Frequently Asked Questions

What does GLP-1 stand for?
GLP-1 stands for glucagon-like peptide-1. It is a hormone produced in the L-cells of the small intestine that plays a key role in blood sugar regulation, insulin secretion, and appetite signaling. GLP-1 is one of the two primary incretin hormones in the human body, the other being GIP.
What are incretins?
Incretins are a group of hormones released by the gastrointestinal tract in response to food intake. The two main incretins are GLP-1 (glucagon-like peptide-1) and GIP (glucose-dependent insulinotropic polypeptide). They stimulate insulin release in a glucose-dependent manner, suppress glucagon secretion, slow gastric emptying, and influence appetite through central nervous system pathways.
What is the difference between single, dual, and triple agonists?

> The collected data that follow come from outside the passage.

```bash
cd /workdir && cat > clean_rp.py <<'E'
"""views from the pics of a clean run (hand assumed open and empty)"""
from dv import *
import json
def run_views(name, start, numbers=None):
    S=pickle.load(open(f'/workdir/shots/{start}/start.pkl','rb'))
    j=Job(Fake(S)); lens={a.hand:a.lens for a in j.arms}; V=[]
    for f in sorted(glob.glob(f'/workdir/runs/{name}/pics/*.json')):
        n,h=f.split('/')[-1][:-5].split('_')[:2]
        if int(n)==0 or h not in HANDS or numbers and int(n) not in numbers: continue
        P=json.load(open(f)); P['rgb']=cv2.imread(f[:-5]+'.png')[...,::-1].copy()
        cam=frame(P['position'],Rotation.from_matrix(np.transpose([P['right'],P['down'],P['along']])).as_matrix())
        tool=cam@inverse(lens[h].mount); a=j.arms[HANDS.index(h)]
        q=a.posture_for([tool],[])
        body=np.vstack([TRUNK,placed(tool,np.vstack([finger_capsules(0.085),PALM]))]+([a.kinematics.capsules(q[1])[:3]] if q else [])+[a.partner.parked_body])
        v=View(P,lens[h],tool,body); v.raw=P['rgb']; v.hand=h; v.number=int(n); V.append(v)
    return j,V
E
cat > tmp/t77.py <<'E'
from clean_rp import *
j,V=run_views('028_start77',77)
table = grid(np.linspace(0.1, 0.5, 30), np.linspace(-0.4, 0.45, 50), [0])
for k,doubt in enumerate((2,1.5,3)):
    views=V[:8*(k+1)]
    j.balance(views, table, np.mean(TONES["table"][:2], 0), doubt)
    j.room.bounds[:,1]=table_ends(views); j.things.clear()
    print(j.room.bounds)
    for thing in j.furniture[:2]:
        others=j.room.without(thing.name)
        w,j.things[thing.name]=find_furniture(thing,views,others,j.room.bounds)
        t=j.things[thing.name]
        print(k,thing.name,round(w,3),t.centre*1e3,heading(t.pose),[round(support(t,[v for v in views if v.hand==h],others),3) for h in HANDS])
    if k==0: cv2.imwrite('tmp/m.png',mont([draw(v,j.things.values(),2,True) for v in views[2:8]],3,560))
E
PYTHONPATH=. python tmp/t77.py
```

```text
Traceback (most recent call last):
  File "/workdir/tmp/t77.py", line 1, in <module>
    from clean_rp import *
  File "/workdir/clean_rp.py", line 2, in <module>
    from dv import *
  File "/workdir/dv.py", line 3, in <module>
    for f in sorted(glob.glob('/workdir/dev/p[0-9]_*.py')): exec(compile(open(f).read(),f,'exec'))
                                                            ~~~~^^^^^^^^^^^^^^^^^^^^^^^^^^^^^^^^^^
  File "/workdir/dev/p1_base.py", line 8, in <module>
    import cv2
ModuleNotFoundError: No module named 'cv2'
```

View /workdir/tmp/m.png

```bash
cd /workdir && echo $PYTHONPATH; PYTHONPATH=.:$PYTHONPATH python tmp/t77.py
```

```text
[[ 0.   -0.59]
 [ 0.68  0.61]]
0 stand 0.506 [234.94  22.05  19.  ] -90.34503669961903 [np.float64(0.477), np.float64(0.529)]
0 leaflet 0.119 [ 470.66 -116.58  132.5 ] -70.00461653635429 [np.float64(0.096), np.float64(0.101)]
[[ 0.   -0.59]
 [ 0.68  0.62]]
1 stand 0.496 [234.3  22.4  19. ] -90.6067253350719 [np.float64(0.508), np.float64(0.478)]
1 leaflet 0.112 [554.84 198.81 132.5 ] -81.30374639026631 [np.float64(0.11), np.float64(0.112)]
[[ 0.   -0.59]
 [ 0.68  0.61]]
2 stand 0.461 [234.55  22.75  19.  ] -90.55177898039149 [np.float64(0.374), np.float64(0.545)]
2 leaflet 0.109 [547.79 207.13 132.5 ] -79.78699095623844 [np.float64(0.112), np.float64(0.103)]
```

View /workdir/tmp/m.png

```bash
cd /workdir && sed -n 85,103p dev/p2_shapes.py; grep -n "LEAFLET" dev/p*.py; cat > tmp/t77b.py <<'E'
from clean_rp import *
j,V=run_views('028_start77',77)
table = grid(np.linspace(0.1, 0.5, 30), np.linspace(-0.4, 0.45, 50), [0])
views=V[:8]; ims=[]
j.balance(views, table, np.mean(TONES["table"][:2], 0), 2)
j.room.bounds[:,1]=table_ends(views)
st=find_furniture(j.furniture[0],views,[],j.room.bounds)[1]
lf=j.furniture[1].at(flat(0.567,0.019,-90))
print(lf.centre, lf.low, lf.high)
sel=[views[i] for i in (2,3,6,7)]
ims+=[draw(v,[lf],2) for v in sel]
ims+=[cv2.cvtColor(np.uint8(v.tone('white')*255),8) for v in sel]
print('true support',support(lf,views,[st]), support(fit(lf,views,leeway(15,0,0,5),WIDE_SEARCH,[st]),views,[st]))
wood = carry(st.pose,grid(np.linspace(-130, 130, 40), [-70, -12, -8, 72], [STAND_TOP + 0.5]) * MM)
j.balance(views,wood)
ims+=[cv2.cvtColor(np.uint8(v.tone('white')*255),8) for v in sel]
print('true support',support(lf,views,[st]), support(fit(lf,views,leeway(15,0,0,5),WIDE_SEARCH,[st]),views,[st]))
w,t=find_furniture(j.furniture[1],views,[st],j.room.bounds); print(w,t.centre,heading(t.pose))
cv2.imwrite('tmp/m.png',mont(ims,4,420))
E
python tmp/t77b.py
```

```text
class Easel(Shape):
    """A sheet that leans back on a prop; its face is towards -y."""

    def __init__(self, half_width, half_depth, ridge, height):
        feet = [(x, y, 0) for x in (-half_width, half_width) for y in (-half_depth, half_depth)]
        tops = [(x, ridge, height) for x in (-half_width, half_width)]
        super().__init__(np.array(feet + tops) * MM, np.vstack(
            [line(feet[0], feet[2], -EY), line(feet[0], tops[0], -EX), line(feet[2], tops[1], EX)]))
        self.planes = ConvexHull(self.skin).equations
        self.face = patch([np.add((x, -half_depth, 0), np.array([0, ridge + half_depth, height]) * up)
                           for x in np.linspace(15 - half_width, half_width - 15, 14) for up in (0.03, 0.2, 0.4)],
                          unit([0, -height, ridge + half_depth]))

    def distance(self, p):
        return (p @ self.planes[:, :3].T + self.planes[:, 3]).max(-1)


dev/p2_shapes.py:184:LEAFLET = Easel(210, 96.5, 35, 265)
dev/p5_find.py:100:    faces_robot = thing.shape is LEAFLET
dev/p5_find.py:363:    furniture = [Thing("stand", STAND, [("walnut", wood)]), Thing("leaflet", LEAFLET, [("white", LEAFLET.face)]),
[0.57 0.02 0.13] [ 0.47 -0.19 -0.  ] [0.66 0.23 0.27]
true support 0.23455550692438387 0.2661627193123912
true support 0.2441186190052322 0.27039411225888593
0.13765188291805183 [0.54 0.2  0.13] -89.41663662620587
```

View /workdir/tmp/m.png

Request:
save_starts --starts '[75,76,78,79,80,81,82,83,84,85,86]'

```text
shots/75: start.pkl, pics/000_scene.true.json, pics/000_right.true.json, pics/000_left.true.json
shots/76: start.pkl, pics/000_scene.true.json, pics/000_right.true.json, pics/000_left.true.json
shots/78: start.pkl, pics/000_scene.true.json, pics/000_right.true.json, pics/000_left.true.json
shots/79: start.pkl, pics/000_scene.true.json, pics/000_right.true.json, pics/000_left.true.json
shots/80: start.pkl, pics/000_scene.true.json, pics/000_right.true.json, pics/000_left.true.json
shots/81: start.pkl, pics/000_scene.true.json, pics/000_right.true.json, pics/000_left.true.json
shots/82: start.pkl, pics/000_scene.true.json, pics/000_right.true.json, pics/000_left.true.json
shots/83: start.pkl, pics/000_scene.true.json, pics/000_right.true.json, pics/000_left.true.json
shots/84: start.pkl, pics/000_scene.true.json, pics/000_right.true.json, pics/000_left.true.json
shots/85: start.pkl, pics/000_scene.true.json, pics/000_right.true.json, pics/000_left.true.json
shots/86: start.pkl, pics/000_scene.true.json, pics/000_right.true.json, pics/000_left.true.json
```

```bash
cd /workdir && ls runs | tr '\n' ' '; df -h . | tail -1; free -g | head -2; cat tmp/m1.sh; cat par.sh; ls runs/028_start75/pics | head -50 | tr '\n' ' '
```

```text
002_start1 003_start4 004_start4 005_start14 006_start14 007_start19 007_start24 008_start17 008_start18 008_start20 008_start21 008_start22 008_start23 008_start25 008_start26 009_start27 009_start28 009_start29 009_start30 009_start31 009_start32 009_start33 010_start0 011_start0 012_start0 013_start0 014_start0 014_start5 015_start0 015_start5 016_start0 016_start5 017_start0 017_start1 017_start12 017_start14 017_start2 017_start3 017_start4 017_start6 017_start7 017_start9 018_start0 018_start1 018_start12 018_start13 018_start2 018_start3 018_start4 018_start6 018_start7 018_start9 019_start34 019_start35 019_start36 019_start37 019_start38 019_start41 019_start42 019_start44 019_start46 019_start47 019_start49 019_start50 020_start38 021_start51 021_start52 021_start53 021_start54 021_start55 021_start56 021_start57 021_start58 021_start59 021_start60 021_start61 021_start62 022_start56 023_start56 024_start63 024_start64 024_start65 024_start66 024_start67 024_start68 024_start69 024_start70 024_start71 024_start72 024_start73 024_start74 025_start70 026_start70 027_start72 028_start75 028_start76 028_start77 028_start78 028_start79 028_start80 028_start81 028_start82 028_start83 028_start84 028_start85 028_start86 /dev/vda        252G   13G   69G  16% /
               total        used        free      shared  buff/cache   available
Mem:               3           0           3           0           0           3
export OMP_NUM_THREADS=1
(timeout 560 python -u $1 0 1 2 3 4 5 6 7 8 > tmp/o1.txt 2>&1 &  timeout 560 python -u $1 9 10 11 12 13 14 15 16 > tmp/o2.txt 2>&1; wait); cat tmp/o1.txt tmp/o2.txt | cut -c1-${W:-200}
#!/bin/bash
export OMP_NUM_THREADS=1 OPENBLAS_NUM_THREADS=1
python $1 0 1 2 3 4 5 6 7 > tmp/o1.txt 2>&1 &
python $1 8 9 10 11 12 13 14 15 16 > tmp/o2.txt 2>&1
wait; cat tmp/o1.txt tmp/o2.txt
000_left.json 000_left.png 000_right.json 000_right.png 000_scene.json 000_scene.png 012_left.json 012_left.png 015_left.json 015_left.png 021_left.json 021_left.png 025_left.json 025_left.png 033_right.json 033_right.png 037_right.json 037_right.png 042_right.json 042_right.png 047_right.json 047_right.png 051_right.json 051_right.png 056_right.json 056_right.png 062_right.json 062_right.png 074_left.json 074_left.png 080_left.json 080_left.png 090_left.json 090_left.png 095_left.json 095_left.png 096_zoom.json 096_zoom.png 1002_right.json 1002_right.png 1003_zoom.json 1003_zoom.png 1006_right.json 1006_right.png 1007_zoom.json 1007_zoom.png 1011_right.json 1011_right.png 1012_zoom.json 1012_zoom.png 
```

Single agonists target one receptor — for example, semaglutide targets the GLP-1 receptor. Dual agonists target two receptors — tirzepatide targets both GLP-1 and GIP receptors. Triple agonists target three receptors — retatrutide targets GLP-1, GIP, and glucagon receptors. Each additional receptor target engages different physiological pathways, potentially broadening the metabolic effects of the therapy.
Is a "unit" the same as mg?
No. A "unit" on a syringe is a volume marking (typically 1 unit = 0.01 mL on a U-100 syringe), while mg (milligrams) is a unit of mass. The relationship between units and mg depends entirely on the concentration of the reconstituted solution. For example, 0.25 mg drawn from a 5 mg/mL solution requires a different volume than 0.25 mg from a 2 mg/mL solution. A dosage calculator can help you perform this conversion math.
Can a calculator tell me what dose to take?
No. PeptideUniv calculators are measurement math tools only. They convert between mg, mL, and syringe units based on the concentration you provide. They do not recommend dosages, treatment plans, or regimens. Always consult a licensed healthcare provider for personal dosing guidance and medical decisions.
Are GLP-1 peptides approved medications?
Some are and some are not. Semaglutide (marketed as Ozempic and Wegovy) and tirzepatide (marketed as Mounjaro and Zepbound) have received FDA approval for specific indications. Other compounds such as retatrutide, cagrilintide, survodutide, and mazdutide are investigational — meaning they are currently in clinical trials and have not yet received regulatory approval for any indication.